• Glenn S. Rothfeld, MD

The Dementia-Fighting Powers of Sleep, Part 2: Sleep Deprived?

My research has revealed this critically important role for adequate sleep in protecting us from dangerous dementia-causing substances like beta-amyloid, tau protein and alpha synuclein building up in our brains, and doing their damage.

Yet, according to current statistics, 50-70 million Americans suffer from sleep deprivation and sleep disorders.

Many of those people (and many of you who are afflicted with sleep problems) have something called “sleep apnea,” a condition in which the person doesn’t breathe properly at night due to extra fatty tissue in the adenoids or back of the throat, too much weight in the neck and facial areas, or swelling of the adenoids and sinuses. The “apnea” can manifest as someone actually stopping breathing for several seconds, or very loud snoring.

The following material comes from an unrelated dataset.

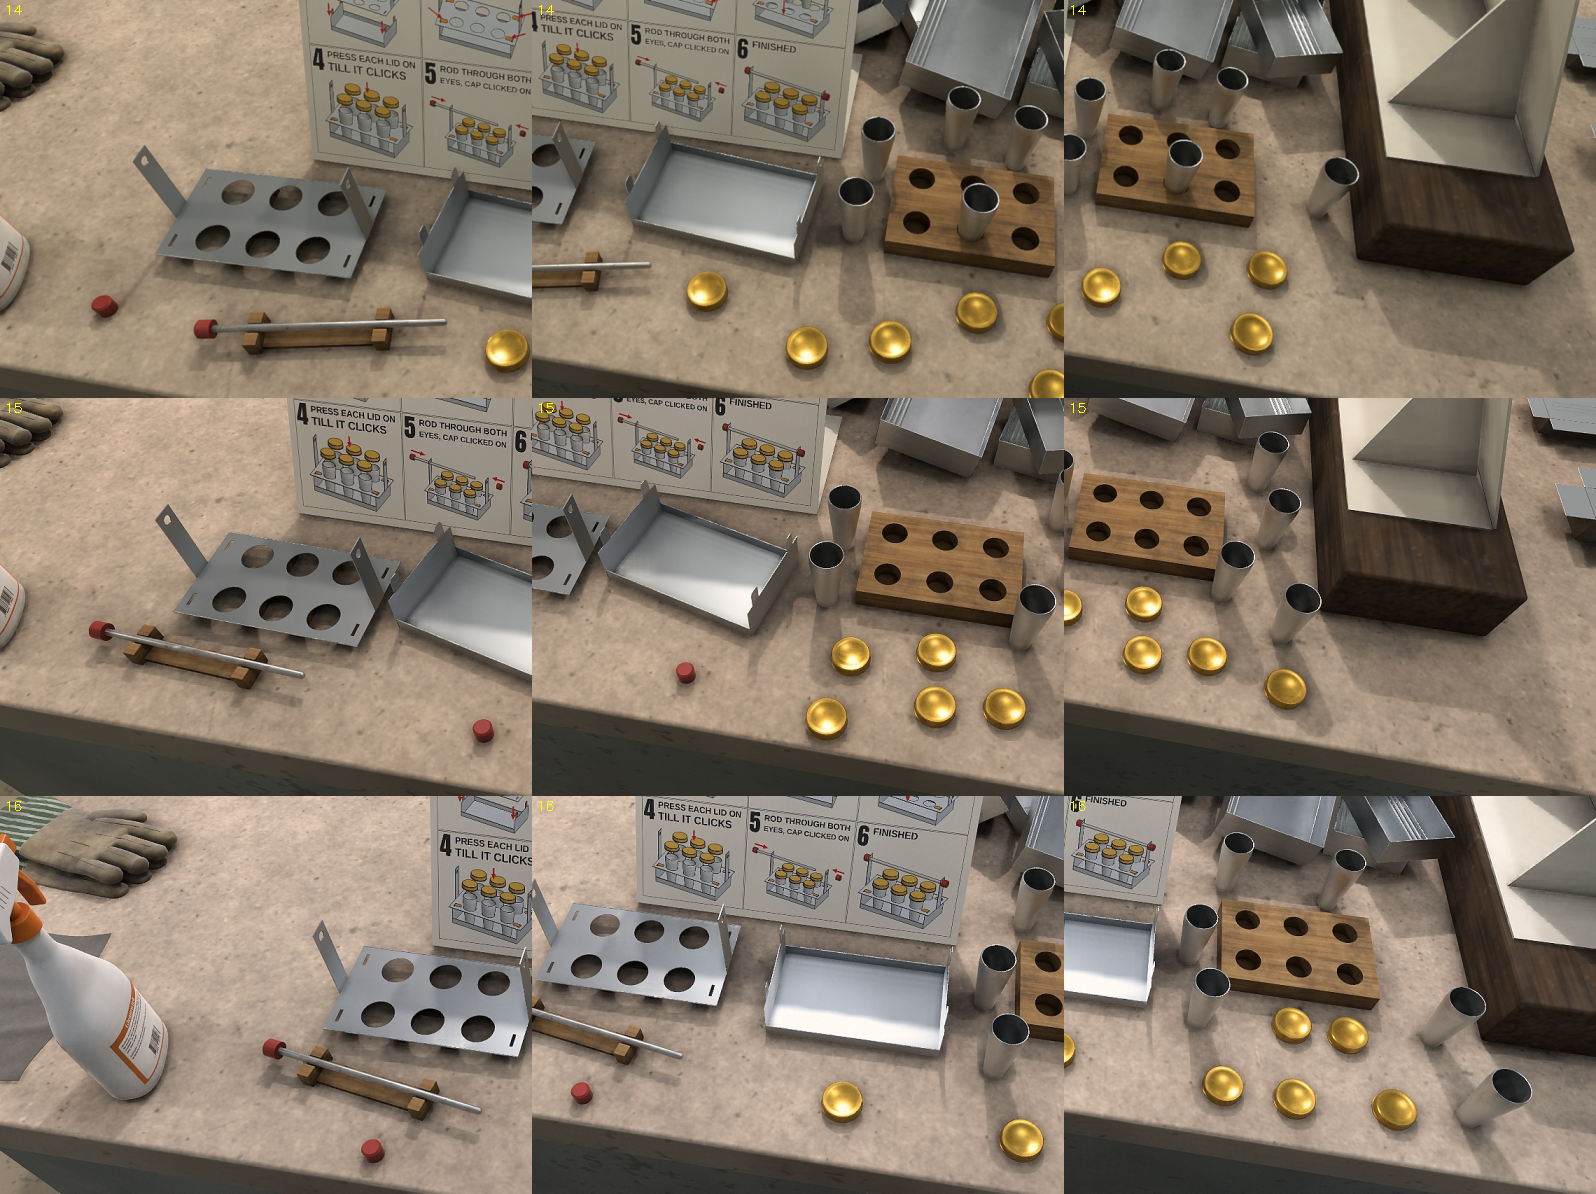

Sleep apnea is usually brought to awareness by a partner who complains of the snoring, or lies awake terrified that their sleepmate has just stopped breathing, then gasped for air. Extreme fatigue and unexplained high blood pressure are other signs of sleep apnea. The diagnosis is made from something called a “sleep study,” where the person actually sleeps in a lab (or, in some places, their own bed) attached to electrodes monitoring oxygen intake and sleep rhythms.

The treatment of sleep apnea can vary from weight loss (always a good suggestion for those who carry extra weight) to treatment of the cause of sinus and adenoid swelling (most frequently allergy), to surgery, in extreme cases. And of course, there are machines, CPAP and BiPAP being the most common, that push air through the obstructions at night. These machines have become less obtrusive torture in recent years, but still are not tolerable for many. I have my patients try a small contraption that fits into the nostrils easily, and sometimes provides the slight increase in breathing passages that improves the sleep. The inserts can be found at

Of course, many people who have sleep problems do not have apnea. Some have problems falling asleep, some have problems staying asleep, and some have both.

Some easy hints are worth mentioning.

1. Try going to bed at a regular time each night. Our bodies are creatures of habit, and will get used to the idea that it is time to wind down if given a regularity of bedtime.

2. Turn off any blue light screens in the room, including computer screens. Our brains are receiving mixed messages if the apparatus of stimulation and activity are present while they’re trying to settle down.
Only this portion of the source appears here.